Building a city of ethical conundrums
Doing research is difficult, and no amount of training is going to prepare us for every single potential ethical question or incident in the field. While applying for ethics approval from the university is supposed to help you think about potential issues that may arise in your research, they don’t always make you think about all the little details, the small things that can happen when doing fieldwork.
When looking at ethics as a constant conversation you are having with yourself, your supervisors, your colleagues, and maybe even the ethics board, it helps you address these conundrums that come up through the process; the invisible questions.

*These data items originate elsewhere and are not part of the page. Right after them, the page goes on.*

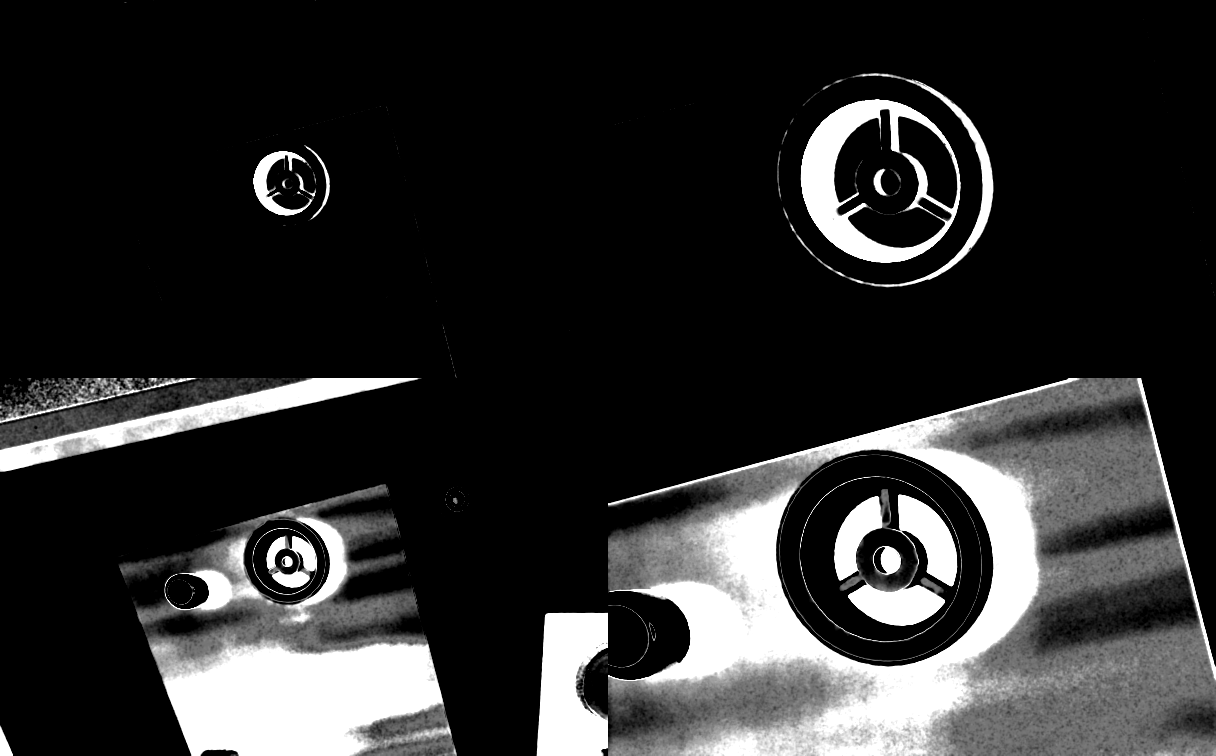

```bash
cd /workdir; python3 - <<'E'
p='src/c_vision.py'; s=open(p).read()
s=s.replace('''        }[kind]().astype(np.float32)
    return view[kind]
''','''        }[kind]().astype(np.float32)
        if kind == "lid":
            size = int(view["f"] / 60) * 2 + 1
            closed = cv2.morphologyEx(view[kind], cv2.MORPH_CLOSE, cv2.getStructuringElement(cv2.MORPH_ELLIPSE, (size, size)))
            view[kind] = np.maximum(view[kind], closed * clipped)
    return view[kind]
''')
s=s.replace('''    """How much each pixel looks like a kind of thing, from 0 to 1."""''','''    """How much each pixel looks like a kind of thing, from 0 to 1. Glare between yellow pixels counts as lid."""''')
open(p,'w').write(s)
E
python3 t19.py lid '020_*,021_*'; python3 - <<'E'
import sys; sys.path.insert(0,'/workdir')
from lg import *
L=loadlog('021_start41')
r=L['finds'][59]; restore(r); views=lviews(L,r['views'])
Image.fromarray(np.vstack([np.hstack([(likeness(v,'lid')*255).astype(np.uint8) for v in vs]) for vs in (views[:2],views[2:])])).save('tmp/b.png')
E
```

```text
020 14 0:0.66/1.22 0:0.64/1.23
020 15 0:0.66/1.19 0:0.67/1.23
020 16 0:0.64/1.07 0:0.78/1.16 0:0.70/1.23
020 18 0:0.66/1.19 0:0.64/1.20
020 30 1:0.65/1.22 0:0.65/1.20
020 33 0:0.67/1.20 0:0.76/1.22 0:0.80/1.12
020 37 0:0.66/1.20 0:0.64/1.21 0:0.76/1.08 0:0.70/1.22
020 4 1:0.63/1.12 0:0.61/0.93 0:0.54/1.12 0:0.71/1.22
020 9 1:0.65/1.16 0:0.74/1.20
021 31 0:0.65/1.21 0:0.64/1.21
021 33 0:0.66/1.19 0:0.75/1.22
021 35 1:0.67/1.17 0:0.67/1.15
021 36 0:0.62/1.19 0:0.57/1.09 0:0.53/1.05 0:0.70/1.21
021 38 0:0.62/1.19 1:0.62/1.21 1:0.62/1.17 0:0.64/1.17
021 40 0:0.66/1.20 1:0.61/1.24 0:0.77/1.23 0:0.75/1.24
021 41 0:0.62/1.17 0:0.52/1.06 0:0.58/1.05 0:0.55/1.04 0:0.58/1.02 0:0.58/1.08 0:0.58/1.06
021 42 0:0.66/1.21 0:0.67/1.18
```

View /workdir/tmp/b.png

These conversations are hard to have with colleagues or supervisors, let alone the official ethics board of the institution, as many of the issues that come up may be very personal and complex. On top of this, it seems to be that safe, judgement free spaces to talk about these types of issues openly are also sometimes lacking.
A difficult topic to talk about
To address this issue, three PhD researchers from HighWire Centre for Doctoral Training Centre at Lancaster University and Centre for Doctoral Training in Digital Civics at Newcastle University put together a workshop for other PhD researchers studying in Centres for Doctoral Training (CDTs) within the Digital Economy Network (DEN) at the annual DEN summer school – this year hosted by Open Lab at Newcastle University in July 2016.
This workshop was an opportunity for researchers to have a safe space to address any ethical questions, conundrums, or concerns that they may have come across in their work so far, or are worried they may come across in any of their future work.
Since we knew this was going to be a difficult topic to talk about, we addressed the topic in a serious, but fun and creative way: we built a city of ethical conundrums.
Using ideas from anarchist and critical pedagogies where embodiment, creativity, reflexivity, communication, and collaboration are important, we came up with the idea of creating a common language among participants to talk about these personal concerns.
The workshop started with a short activity to get to know one another, and a longer conversation on the importance of safe spaces including how we were going to make sure our workshop was a safe space. After this, there was a short period of individual reflection where participants created unique pieces of art to represent their own ethical concerns in silence. After sharing these with the rest of the group, the building of the city began.
Starting with simple language and concerns, we used black building blocks and markers to document the conversations that came out of the individual presentations. To address invisible issues that arise throughout the research process we added little clay ghosts, and to further complicate the conversations we ended up building in some Lego figurines to populate our city of ethical conundrums. After all these conversations, we tied balloons to the ghosts and came up with strategies of addressing these invisible issues.
Learning from one another’s concerns
At the end of the day, we ceremoniously popped these balloons to let the glitter that had been filled in them fall onto the hostile-looking city we had built throughout the day. This made the city prettier and shinier, adding to the metaphor: while the kind of research we are doing in sensitive settings is difficult and at times may look hostile, when we talk about and address these concerns the research will be less hostile and more beautiful.
This workshop helped us learn from one another’s concerns and allowed us to address many difficult issues in a safe environment. It was a great opportunity to exchange experiences, reflect on ethical implications of previous, current, and future projects, and to engage in discussions around these concerns. We were able to map commonalities between the different research projects we discussed in the workshop, and to see that while all participants were working in very different environments, many of the ethical concerns appeared in all of our work.
The safe space we created through the workshop allowed us to address both very detailed and unique concerns, but also broader ethical issues we see in academic research as a whole.